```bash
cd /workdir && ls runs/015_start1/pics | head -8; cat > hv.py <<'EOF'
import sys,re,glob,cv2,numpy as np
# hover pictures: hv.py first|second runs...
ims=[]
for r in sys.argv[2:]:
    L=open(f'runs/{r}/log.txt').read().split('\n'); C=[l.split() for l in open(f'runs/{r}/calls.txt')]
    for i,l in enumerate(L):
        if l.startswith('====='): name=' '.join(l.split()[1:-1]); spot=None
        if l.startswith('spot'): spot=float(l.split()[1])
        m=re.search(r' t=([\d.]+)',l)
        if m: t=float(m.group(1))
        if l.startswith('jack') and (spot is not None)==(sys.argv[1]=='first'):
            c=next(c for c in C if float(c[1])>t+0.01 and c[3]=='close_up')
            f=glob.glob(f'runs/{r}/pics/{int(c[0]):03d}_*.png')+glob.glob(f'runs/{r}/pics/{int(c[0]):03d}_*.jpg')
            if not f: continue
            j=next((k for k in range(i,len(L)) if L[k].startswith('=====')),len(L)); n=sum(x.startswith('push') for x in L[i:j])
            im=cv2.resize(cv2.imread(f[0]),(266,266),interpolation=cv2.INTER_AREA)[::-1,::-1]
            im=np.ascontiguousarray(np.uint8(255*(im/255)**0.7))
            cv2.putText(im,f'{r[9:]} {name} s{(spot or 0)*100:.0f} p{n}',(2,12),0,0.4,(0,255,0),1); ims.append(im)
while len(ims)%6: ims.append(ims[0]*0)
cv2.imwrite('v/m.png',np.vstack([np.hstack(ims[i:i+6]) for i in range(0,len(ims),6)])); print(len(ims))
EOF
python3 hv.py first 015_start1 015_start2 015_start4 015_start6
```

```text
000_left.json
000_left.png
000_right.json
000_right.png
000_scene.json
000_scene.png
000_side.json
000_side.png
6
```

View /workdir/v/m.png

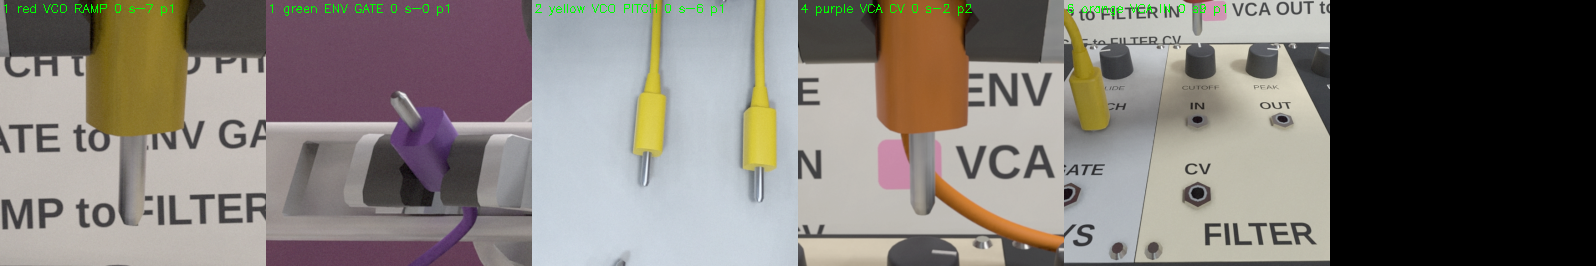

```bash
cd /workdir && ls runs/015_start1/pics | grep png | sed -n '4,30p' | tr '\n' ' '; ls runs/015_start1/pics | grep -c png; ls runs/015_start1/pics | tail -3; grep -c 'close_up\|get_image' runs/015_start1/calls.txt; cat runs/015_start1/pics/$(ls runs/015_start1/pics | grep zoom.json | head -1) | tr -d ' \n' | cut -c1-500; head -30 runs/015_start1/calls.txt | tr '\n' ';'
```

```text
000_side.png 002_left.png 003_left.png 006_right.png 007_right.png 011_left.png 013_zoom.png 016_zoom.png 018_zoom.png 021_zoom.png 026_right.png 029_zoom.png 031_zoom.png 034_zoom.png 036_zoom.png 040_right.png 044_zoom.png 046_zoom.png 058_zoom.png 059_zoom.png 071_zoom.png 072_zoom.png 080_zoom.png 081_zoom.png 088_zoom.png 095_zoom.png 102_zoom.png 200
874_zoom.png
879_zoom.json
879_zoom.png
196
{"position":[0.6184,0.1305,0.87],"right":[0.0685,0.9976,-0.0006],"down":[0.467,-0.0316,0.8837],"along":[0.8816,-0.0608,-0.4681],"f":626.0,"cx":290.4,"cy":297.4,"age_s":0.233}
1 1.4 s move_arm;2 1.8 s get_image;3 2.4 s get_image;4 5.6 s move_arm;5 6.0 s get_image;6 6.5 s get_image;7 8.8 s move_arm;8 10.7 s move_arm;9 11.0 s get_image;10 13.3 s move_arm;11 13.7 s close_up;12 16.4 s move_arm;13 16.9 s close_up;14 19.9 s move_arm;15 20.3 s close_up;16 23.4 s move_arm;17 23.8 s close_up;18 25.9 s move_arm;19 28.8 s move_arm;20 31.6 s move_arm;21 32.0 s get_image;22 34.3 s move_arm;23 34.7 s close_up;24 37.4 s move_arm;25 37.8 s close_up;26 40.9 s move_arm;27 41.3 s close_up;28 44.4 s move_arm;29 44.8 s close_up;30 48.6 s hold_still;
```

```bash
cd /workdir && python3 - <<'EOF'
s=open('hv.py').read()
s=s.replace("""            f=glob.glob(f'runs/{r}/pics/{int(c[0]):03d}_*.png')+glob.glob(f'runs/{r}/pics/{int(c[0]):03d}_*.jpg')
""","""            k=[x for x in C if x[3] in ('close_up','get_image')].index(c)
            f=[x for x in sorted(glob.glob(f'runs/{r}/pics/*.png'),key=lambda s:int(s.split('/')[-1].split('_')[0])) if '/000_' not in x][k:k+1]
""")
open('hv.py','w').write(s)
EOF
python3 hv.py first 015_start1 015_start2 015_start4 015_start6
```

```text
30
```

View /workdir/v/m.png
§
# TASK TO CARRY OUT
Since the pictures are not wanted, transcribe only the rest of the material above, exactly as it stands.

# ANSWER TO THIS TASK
```bash
cd /workdir && ls runs/015_start1/pics | head -8; cat > hv.py <<'EOF'
import sys,re,glob,cv2,numpy as np
# hover pictures: hv.py first|second runs...
ims=[]
for r in sys.argv[2:]:
    L=open(f'runs/{r}/log.txt').read().split('\n'); C=[l.split() for l in open(f'runs/{r}/calls.txt')]
    for i,l in enumerate(L):
        if l.startswith('====='): name=' '.join(l.split()[1:-1]); spot=None
        if l.startswith('spot'): spot=float(l.split()[1])
        m=re.search(r' t=([\d.]+)',l)
        if m: t=float(m.group(1))
        if l.startswith('jack') and (spot is not None)==(sys.argv[1]=='first'):
            c=next(c for c in C if float(c[1])>t+0.01 and c[3]=='close_up')
            f=glob.glob(f'runs/{r}/pics/{int(c[0]):03d}_*.png')+glob.glob(f'runs/{r}/pics/{int(c[0]):03d}_*.jpg')
            if not f: continue
            j=next((k for k in range(i,len(L)) if L[k].startswith('=====')),len(L)); n=sum(x.startswith('push') for x in L[i:j])
            im=cv2.resize(cv2.imread(f[0]),(266,266),interpolation=cv2.INTER_AREA)[::-1,::-1]
            im=np.ascontiguousarray(np.uint8(255*(im/255)**0.7))
            cv2.putText(im,f'{r[9:]} {name} s{(spot or 0)*100:.0f} p{n}',(2,12),0,0.4,(0,255,0),1); ims.append(im)
while len(ims)%6: ims.append(ims[0]*0)
cv2.imwrite('v/m.png',np.vstack([np.hstack(ims[i:i+6]) for i in range(0,len(ims),6)])); print(len(ims))
EOF
python3 hv.py first 015_start1 015_start2 015_start4 015_start6
```

```text
000_left.json
000_left.png
000_right.json
000_right.png
000_scene.json
000_scene.png
000_side.json
000_side.png
6
```

View /workdir/v/m.png


```bash
cd /workdir && ls runs/015_start1/pics | grep png | sed -n '4,30p' | tr '\n' ' '; ls runs/015_start1/pics | grep -c png; ls runs/015_start1/pics | tail -3; grep -c 'close_up\|get_image' runs/015_start1/calls.txt; cat runs/015_start1/pics/$(ls runs/015_start1/pics | grep zoom.json | head -1) | tr -d ' \n' | cut -c1-500; head -30 runs/015_start1/calls.txt | tr '\n' ';'
```

```text
000_side.png 002_left.png 003_left.png 006_right.png 007_right.png 011_left.png 013_zoom.png 016_zoom.png 018_zoom.png 021_zoom.png 026_right.png 029_zoom.png 031_zoom.png 034_zoom.png 036_zoom.png 040_right.png 044_zoom.png 046_zoom.png 058_zoom.png 059_zoom.png 071_zoom.png 072_zoom.png 080_zoom.png 081_zoom.png 088_zoom.png 095_zoom.png 102_zoom.png 200
874_zoom.png
879_zoom.json
879_zoom.png
196
{"position":[0.6184,0.1305,0.87],"right":[0.0685,0.9976,-0.0006],"down":[0.467,-0.0316,0.8837],"along":[0.8816,-0.0608,-0.4681],"f":626.0,"cx":290.4,"cy":297.4,"age_s":0.233}
1 1.4 s move_arm;2 1.8 s get_image;3 2.4 s get_image;4 5.6 s move_arm;5 6.0 s get_image;6 6.5 s get_image;7 8.8 s move_arm;8 10.7 s move_arm;9 11.0 s get_image;10 13.3 s move_arm;11 13.7 s close_up;12 16.4 s move_arm;13 16.9 s close_up;14 19.9 s move_arm;15 20.3 s close_up;16 23.4 s move_arm;17 23.8 s close_up;18 25.9 s move_arm;19 28.8 s move_arm;20 31.6 s move_arm;21 32.0 s get_image;22 34.3 s move_arm;23 34.7 s close_up;24 37.4 s move_arm;25 37.8 s close_up;26 40.9 s move_arm;27 41.3 s close_up;28 44.4 s move_arm;29 44.8 s close_up;30 48.6 s hold_still;
```

```bash
cd /workdir && python3 - <<'EOF'
s=open('hv.py').read()
s=s.replace("""            f=glob.glob(f'runs/{r}/pics/{int(c[0]):03d}_*.png')+glob.glob(f'runs/{r}/pics/{int(c[0]):03d}_*.jpg')
""","""            k=[x for x in C if x[3] in ('close_up','get_image')].index(c)
            f=[x for x in sorted(glob.glob(f'runs/{r}/pics/*.png'),key=lambda s:int(s.split('/')[-1].split('_')[0])) if '/000_' not in x][k:k+1]
""")
open('hv.py','w').write(s)
EOF
python3 hv.py first 015_start1 015_start2 015_start4 015_start6
```

```text
30
```

View /workdir/v/m.png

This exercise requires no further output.